- Country: India
- State: Rajasthan
- District: Nagaur
- Tehsil: Makrana
- Elevation: 423 m (1,388 ft)

Population (2011)
- • Total: 4,066

Languages
- • Official: Hindi, Marwari, English, Urdu Rajasthani
- Time zone: UTC+5:30 (IST)
- PIN: 341504
- ISO 3166 code: RJ-IN
- Vehicle registration: RJ-
- Website: http://rajasthan.gov.in/

= Kheri Shilla =

Kheri Shilla is a village in Makrana tehsil in Nagaur district, Rajasthan state of India. It is 7 km from Gachhipura.
Other names for Kheri Shella are Mundelo Ki kheri and Guda Kheri, and the latest name of is Devnagari Kheri Sheela. There is a temple of Lord Dev Narayan.

==History==
It is an old village, which, before independence (1947) was under Jodhpur riyasat.
The village is currently in Makaran Tahsil but was formerly in Parbatsar tahsil.
Culturaliy it is predominantly Rajasthani (Marwari). Kheri Sheela is a small village located in Makrana Tehsil of Nagaur district,
Rajasthan with total 244 families residing. The Kheri Sheela village has population of 1199 of which 588 are males while 611 are females as per Population Census 2011.

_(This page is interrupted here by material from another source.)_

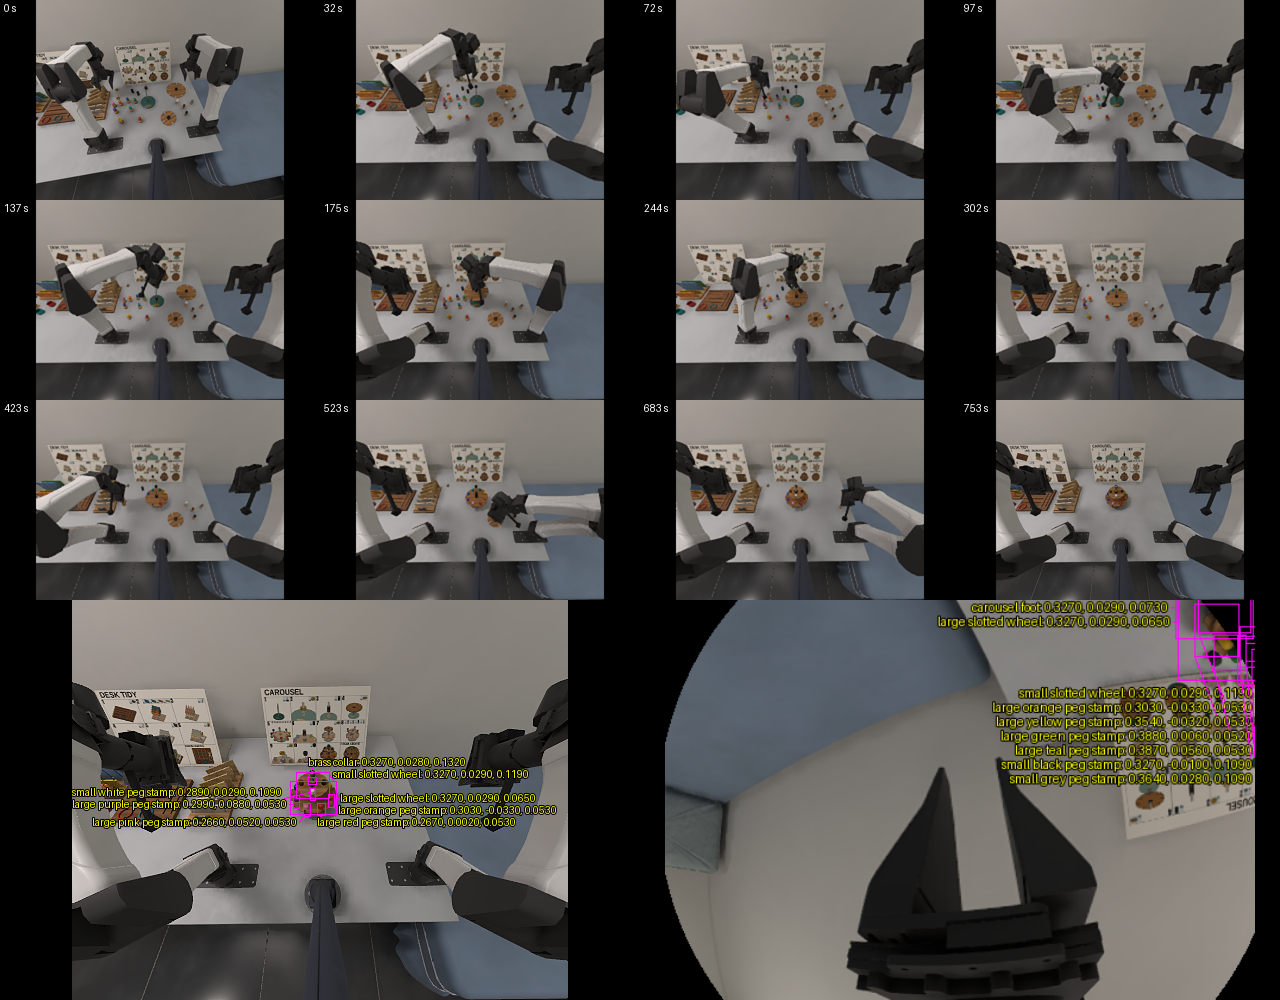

In Kheri Sheela village population of children with age 0-6 is 167 which makes up 13.93% of total population of village. Average Sex Ratio of Kheri Sheela village is 1039 which is higher than Rajasthan state average of 928. Child Sex Ratio for the Kheri Sheela as per census is 965, higher than Rajasthan average of 888.

Kheri Sheela village has lower literacy rate compared to Rajasthan. In 2011, literacy rate of Kheri Sheela village was 53.39% compared to 66.11% of Rajasthan. In Kheri Sheela Male literacy stands at 67.59% while female literacy rate was 39.89%.

As per constitution of India and Panchyati Raaj Act, Kheri Sheela village is administrated by Sarpanch (Head of Village) who is elected representative of village.

Caste Factor
Kheri Sheela village of Nagaur has substantial population of Schedule Caste. Schedule Caste (SC) constitutes 27.52% of total population in Kheri Sheela village. The village Kheri Sheela currently does not have any Schedule Tribe (ST) population.

==Economy==
The economy of the village is based on agriculture. Bajra (pearl millet), moong (mung beans), till (sesame) & jowar (sorghum) are the main crops during the rainy season.

The area is known for supplying oxen for traditional agriculture, although they used to be supplied to other states in India, they are no longer as popular.

It is one of the villages of Makarana mundal, which is known for supplying marble especially white marble, worldwide. Work Profile
In Kheri Sheela village out of total population, 636 were engaged in work activities. 70.13% of workers describe their work as Main Work (Employment or Earning more than 6 Months) while 29.87% were involved in Marginal activity providing livelihood for less than 6 months. Of 636 workers engaged in Main Work, 361 were cultivators (owner or co-owner) while 2 were Agricultural labourer.
Particulars	Total	Male	Female
Total No. of Houses	244	-	-
Population	1,199	588	611
Child (0–6)	167	85	82
Schedule Caste	330	162	168
Schedule Tribe	0	0	0
Literacy 53.39% 67.59% 39.89%
Total Workers	636	301	335
Main Worker	446	0	0
Marginal Worker	190	0	0

==Nearby villages and features==
The surrounding villages are Guda-Barnel to the south, Altawa to the north, to the west is Bajoli and to the east Kuchipala. The nearest towns are Gachhipura, Degana and Makrana

Around 9 km away is a mountain called Bhakri, which is a source of tungsten.

About 43 km away is an area with a large source of salt-water, where the Indian government has established a sodium production plant.

==Population==
The population of Kheri Shilla is 5000.

===Castes===
70% of the population is Choudhary Mundel but other castes also live in the village including Brahmin, Maheshwari, Jangir, Megwal, Bawari, Charan and Gurjjar.